Integrated deep learning and image processing method for modeling energy loss due to shadows in solar arrays

Abstract

Shading poses a serious challenge to photovoltaic (PV) systems power generation, causing energy losses of up to 40 %, leading to power mismatches, hotspot formation, and accelerated module degradation. Accurate modelling and simulation of shading are critical for improving photovoltaic (PV) performance. This study develops two shadow‑detection pipelines: (i) the Classic Hough Transform (CHT) combined with K‑means segmentation and (ii) a new Deep Hough Transform (DHT) that learns semantic line features without the need for PV‑specific training data. A 1-kilowatt capacity solar array with planned shading devices was developed and used to perform the experimental analysis.

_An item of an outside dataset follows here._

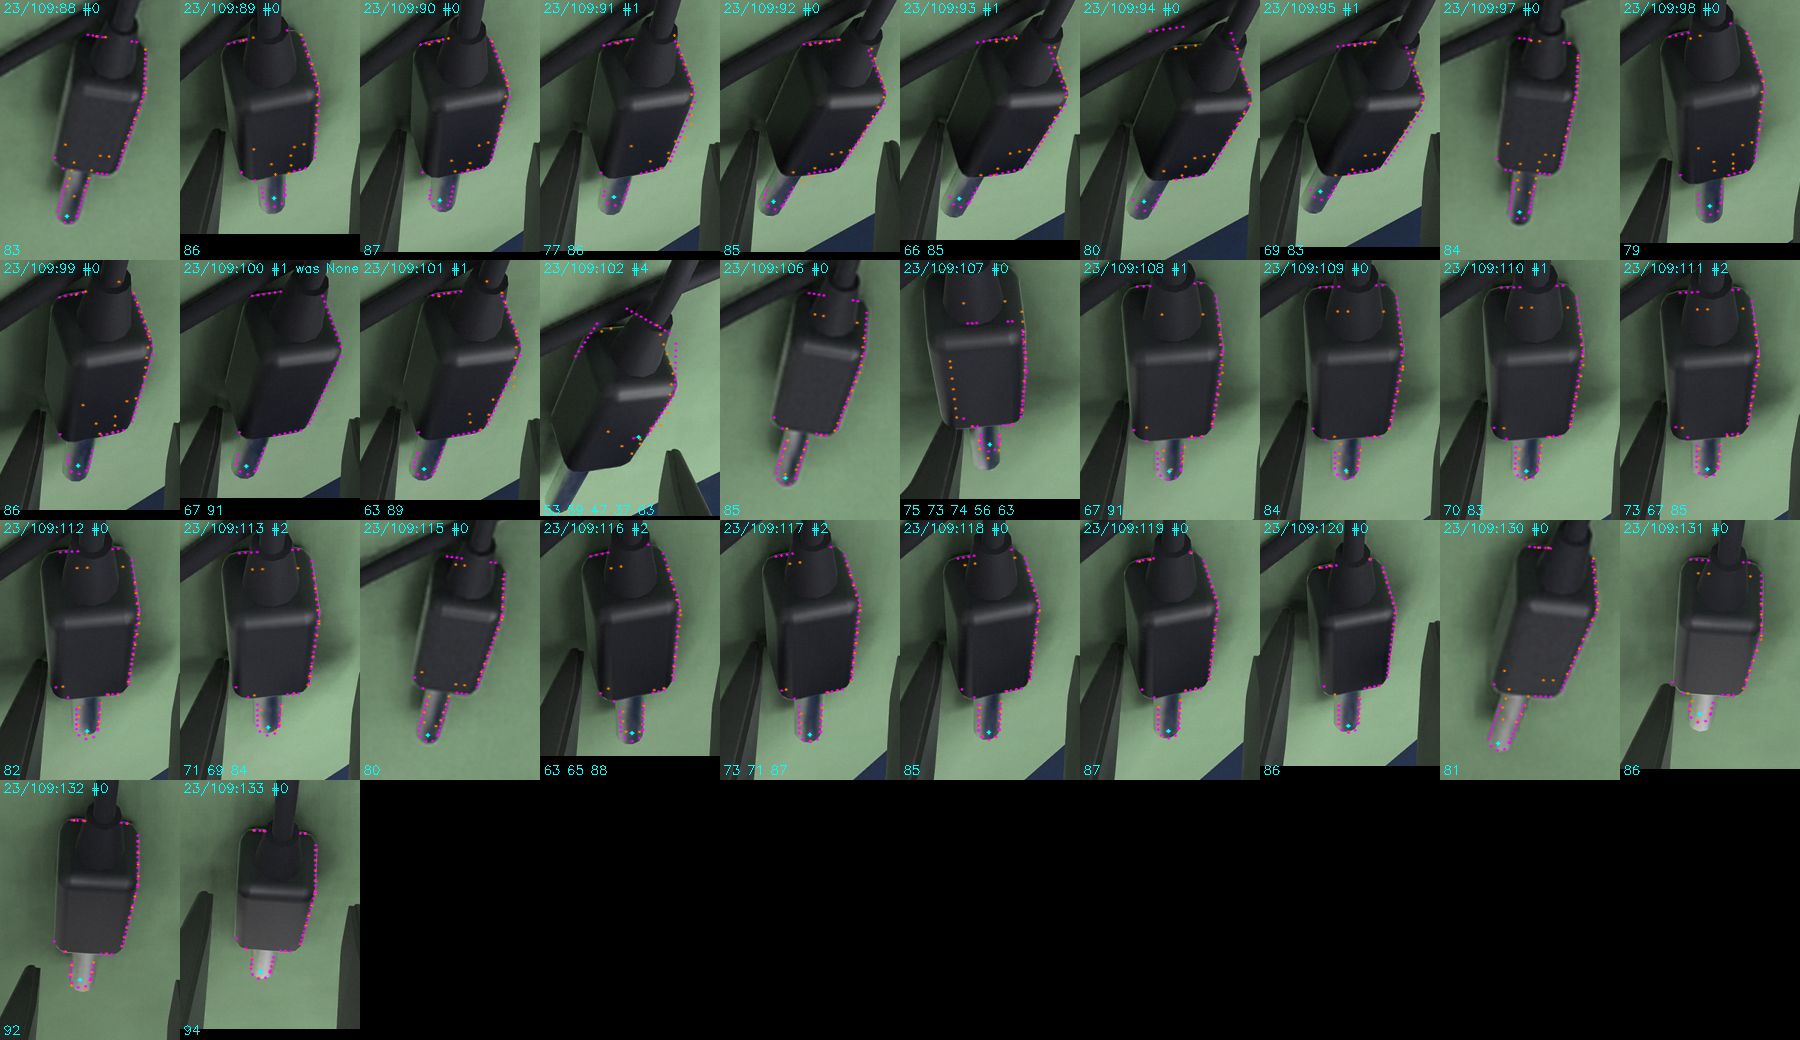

The proposed methodology achieved an accuracy of 0.85, indicating a 32.81 % improvement in solar array detection compared to CHT methods. Computed energy losses due to shading were within 0.5 % to 1.9 % of System Advisor Model (SAM’s) simulated losses. Evaluation with transient shadows from a pedestrian, vehicle, and cloud showed an average mIoU of 81.8 % highlighting the methods advantage over existing 3D modeling-based simulation software. Statistical analysis confirmed the method’s consistency, yielding Dice = 0.857 (95 % CI 0.728–0.943) and mIoU = 0.771 (CI 0.595–0.893). The parametric analysis highlighted the time of day and number of obstructions as key factors influencing shading on solar arrays, with mornings and evenings experiencing over 6 % shading loss variations. Overall, this integrated approach develops robust, real-time modelling and simulation for optimizing large solar energy systems.